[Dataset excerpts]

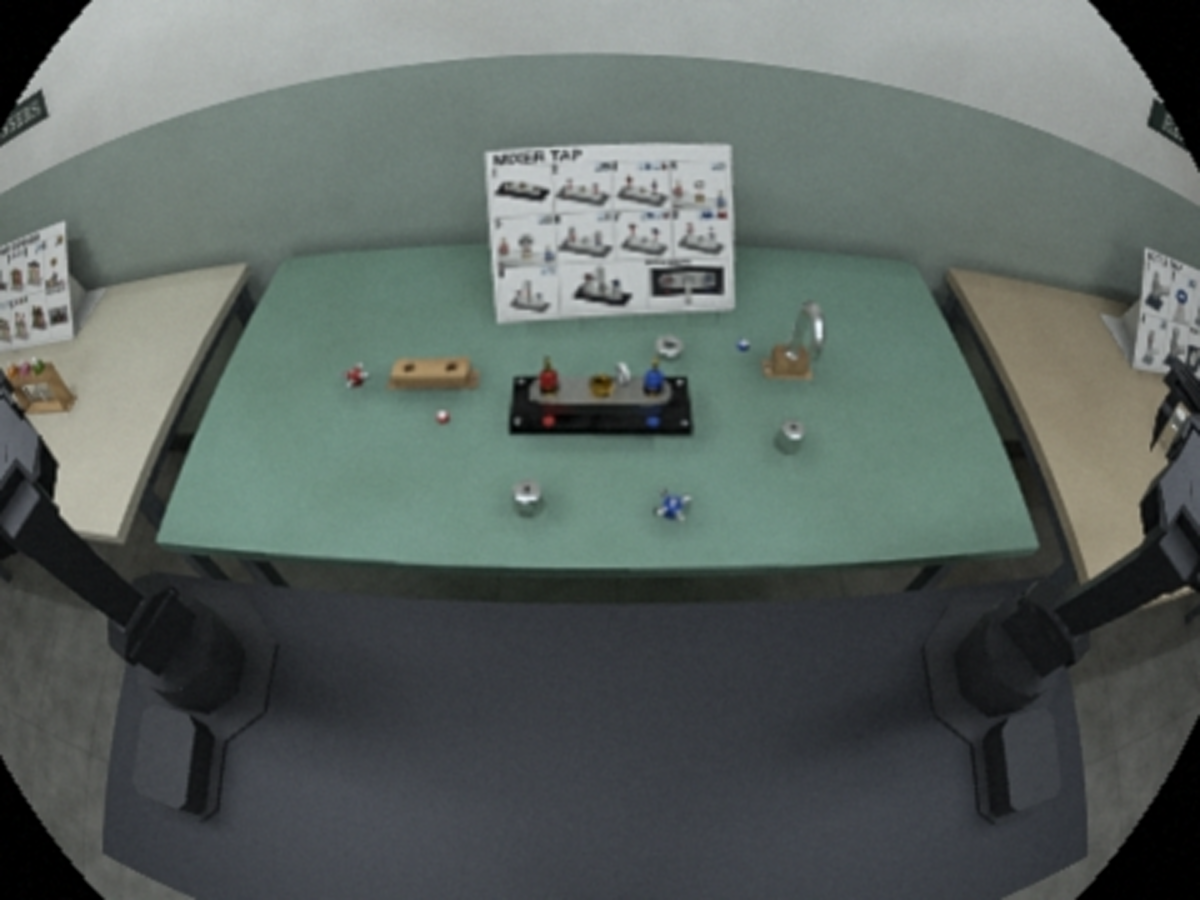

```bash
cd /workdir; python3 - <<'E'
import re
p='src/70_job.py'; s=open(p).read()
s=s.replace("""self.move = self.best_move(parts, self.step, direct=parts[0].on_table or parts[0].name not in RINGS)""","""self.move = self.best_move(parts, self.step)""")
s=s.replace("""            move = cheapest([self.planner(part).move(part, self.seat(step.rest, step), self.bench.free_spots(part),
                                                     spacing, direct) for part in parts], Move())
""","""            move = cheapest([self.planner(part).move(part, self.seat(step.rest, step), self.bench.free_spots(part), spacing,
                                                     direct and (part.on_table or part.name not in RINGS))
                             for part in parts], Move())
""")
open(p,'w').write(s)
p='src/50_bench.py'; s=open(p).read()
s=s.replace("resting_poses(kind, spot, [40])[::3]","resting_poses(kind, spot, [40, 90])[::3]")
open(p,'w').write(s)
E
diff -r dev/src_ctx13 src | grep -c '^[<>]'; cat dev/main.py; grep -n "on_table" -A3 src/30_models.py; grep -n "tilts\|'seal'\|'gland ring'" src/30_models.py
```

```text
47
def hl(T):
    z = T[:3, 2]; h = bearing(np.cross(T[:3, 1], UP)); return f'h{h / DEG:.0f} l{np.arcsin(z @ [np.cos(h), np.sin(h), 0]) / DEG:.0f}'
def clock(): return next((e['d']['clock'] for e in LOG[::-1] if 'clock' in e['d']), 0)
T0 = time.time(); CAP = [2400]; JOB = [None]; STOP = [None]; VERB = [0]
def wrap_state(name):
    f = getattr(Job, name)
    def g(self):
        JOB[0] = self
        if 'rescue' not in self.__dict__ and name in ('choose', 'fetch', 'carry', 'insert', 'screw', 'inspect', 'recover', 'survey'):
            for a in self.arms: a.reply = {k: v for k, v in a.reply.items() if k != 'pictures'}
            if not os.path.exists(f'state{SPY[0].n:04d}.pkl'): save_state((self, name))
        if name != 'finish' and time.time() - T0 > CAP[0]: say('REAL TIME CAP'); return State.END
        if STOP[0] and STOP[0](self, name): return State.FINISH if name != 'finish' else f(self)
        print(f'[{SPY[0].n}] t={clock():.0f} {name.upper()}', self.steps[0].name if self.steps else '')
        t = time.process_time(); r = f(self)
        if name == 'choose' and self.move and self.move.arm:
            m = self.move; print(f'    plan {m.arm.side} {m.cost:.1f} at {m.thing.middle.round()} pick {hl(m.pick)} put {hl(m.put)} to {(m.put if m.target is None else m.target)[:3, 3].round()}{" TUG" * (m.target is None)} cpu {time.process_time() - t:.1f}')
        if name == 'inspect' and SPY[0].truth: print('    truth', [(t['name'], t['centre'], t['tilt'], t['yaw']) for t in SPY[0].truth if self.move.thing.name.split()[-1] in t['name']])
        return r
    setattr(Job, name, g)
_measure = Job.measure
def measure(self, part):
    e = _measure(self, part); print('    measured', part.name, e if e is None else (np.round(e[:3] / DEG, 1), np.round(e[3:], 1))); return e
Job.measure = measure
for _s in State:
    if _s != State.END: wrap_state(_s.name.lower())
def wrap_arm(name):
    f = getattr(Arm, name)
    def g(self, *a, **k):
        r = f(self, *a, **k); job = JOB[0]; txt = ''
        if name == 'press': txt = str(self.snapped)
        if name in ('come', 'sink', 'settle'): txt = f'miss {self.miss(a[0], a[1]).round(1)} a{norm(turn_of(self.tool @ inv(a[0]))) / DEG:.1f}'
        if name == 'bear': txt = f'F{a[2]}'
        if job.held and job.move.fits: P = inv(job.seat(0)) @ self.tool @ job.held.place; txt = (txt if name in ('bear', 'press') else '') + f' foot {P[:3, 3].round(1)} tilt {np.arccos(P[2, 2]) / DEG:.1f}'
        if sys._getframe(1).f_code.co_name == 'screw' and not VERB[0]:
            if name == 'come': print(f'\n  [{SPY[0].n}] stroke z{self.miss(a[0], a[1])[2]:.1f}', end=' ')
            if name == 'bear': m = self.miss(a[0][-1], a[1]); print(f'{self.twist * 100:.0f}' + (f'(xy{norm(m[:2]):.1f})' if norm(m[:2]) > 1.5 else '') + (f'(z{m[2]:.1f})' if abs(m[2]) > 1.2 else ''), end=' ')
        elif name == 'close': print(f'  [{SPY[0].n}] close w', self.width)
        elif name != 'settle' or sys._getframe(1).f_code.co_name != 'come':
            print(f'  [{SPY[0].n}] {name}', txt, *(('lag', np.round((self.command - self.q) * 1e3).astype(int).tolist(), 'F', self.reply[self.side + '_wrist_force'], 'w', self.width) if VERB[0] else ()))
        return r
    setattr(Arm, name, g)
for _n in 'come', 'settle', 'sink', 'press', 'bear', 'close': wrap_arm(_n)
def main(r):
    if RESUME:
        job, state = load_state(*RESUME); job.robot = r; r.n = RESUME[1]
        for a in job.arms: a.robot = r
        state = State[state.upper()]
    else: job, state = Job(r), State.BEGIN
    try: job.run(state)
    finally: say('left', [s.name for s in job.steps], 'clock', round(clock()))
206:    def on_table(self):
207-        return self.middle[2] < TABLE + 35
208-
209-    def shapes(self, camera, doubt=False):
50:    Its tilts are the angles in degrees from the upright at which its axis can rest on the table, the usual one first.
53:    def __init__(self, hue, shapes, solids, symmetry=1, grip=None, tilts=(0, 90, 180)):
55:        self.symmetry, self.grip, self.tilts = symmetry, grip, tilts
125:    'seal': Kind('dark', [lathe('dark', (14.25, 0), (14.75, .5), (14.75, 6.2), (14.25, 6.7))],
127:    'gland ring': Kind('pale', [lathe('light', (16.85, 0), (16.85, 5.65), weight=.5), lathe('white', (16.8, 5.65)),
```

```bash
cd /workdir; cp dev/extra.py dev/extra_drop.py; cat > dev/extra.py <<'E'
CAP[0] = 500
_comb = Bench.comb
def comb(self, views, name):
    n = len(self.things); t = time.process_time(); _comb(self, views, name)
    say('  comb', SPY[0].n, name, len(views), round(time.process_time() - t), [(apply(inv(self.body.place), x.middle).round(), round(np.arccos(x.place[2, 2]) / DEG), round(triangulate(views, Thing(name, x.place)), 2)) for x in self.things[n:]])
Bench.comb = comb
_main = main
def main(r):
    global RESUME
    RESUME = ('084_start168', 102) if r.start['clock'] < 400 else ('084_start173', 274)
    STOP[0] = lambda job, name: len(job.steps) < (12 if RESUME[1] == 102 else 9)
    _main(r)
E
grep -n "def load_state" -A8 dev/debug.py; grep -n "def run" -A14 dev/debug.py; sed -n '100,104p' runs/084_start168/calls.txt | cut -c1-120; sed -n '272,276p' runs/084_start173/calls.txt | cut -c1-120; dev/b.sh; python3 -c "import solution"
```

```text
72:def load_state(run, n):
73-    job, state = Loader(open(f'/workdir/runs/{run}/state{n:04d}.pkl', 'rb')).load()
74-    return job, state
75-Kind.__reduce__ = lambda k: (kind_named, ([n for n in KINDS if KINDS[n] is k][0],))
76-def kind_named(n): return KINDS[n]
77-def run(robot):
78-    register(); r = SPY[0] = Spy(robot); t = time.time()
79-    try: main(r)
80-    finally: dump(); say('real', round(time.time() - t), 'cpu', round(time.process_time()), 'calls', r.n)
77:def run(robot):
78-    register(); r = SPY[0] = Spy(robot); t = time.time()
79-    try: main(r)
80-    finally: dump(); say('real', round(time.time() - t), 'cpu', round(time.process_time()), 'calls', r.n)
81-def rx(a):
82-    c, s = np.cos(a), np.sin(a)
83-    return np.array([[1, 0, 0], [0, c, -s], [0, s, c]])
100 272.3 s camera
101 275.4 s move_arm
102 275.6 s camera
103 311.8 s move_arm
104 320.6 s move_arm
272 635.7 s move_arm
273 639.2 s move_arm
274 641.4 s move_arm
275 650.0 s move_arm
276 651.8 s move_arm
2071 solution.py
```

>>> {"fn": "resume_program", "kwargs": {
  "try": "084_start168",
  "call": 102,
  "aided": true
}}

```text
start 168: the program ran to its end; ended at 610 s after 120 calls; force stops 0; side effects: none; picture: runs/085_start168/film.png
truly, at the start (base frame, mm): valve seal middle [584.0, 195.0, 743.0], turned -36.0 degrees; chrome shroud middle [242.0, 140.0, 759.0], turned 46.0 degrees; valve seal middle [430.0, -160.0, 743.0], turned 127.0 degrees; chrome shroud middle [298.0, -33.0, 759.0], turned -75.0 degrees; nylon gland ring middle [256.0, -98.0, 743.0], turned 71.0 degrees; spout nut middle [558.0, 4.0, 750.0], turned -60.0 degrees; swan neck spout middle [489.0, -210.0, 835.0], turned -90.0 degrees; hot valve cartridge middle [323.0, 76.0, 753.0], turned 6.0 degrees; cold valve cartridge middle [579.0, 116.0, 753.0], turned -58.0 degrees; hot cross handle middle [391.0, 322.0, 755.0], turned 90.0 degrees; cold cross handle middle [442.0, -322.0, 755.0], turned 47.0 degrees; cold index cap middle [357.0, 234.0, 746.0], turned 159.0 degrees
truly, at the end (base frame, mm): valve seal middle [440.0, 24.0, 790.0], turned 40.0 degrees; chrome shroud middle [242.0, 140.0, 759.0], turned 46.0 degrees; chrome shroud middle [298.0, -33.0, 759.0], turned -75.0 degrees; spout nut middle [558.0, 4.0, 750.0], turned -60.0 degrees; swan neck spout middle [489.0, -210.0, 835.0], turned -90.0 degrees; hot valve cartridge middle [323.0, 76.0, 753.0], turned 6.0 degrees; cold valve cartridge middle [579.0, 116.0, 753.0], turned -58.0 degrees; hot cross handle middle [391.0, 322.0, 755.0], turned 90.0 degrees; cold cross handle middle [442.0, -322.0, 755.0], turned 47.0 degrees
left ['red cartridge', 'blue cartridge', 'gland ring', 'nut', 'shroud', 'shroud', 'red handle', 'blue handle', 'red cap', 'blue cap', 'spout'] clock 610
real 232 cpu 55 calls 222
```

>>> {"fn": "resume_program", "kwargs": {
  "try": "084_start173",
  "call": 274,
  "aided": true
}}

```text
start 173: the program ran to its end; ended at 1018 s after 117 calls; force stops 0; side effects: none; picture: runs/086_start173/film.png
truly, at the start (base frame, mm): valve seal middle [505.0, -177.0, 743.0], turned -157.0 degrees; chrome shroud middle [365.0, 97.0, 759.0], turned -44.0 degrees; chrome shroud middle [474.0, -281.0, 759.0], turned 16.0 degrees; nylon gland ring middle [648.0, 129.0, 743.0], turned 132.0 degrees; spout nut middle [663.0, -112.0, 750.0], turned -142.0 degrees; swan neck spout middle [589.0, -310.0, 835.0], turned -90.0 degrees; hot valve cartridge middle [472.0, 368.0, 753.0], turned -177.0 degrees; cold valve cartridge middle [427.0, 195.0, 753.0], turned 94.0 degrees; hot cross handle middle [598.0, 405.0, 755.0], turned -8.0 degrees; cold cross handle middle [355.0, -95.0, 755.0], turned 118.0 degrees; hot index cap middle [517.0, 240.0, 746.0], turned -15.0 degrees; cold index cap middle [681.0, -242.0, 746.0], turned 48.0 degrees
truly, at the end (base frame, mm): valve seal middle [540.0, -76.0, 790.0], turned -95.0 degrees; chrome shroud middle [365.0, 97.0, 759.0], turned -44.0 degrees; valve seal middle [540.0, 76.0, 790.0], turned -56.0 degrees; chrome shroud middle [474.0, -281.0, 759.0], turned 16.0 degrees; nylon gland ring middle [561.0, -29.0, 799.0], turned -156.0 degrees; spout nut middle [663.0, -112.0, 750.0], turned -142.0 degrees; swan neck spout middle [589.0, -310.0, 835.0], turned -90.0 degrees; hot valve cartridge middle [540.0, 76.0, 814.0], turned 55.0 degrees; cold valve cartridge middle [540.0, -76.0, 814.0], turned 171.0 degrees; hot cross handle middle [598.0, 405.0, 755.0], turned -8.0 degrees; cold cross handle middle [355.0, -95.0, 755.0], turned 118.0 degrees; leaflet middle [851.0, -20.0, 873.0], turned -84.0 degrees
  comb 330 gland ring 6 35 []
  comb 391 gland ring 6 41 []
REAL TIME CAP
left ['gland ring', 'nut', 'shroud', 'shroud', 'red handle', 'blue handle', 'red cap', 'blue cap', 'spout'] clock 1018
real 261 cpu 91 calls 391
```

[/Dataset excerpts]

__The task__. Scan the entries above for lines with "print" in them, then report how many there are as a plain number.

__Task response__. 8